The flood of negative figures has led European markets to lose ground and forced analysts to revise growth forecasts for the EZ. The main European indexes registered falls close to 1.5% and most economists downgraded expectations for Q3. The most optimistic foresee a 0.1% growth whereas more gloomy forecasters estimate a figure of 0% or worse.
The decline in confidence has been significant in Germany (1.1% points), The Netherlands (1.2%), France (1.6%), while sentiment rose slightly in Italy (0.1%), the other economy driving the EZ. Bucking the trend Spain showed a 1.3% improvement in September, although its confidence index remains below the EZ average (84.1 points).

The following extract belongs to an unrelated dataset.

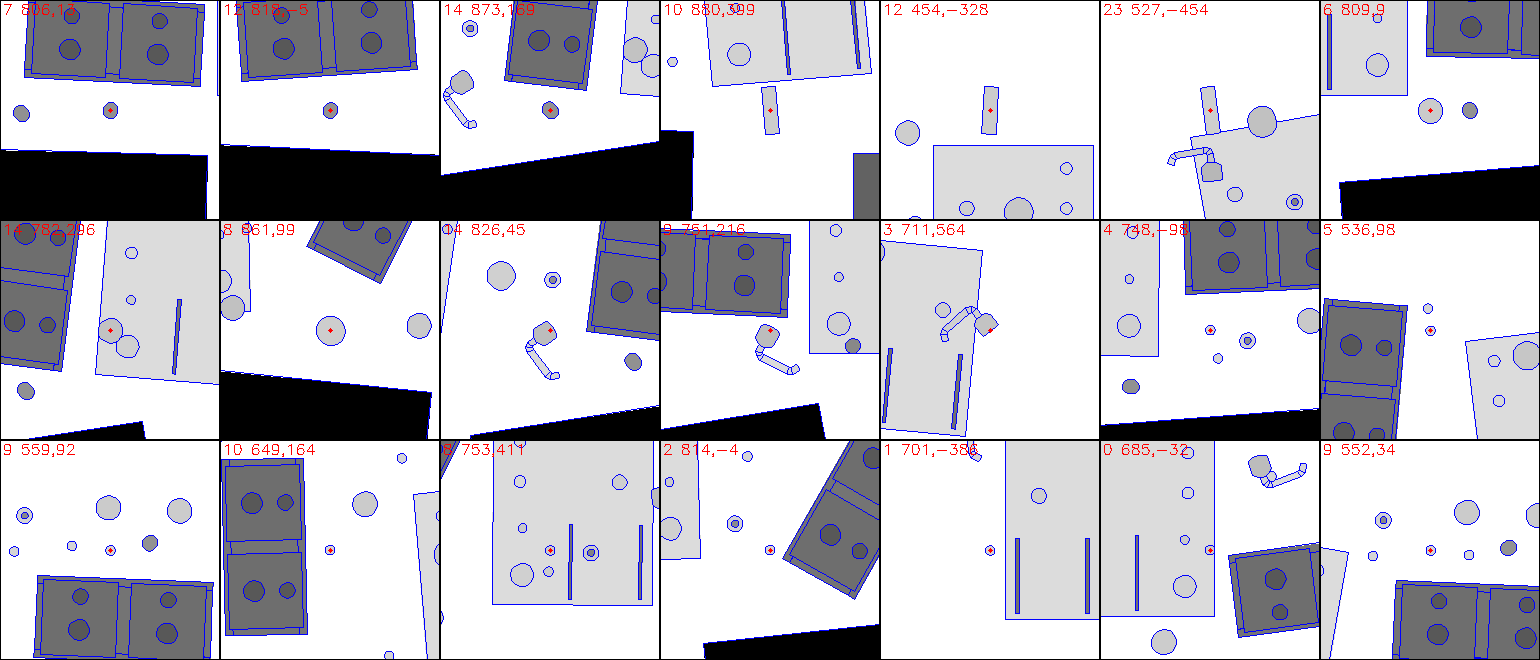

The survey demonstrates a notable and worrying fall of industrial sector confidence, which began in the first months of the year due to deterioration in exports. Worse still, this drop in confidence now appears to have spread to the financial and services sector. Construction stands out as the only sector that is improving.
Experts forecast a slowing in the decline of exports thanks to Euro fall 10 bpdown EUR/USD since last June. The latest index release coincides with ECB President Mario Draghi´s pessimistic messages regarding EZ recovery. From “low inflation problems” we now have drastic action planned from the central bank, who will also seek structural reforms before moving ahead with fiscal incentives from governments.
The worsening landscape across the EZ compelled Spanish Finance Minister Luis de Guindos to alter his speech. From “Spain is the European economy growing the most” to “Spain is not immune to EZ slowing down”. Everything suggests the Government might soon cut back its GDP growth forecasts.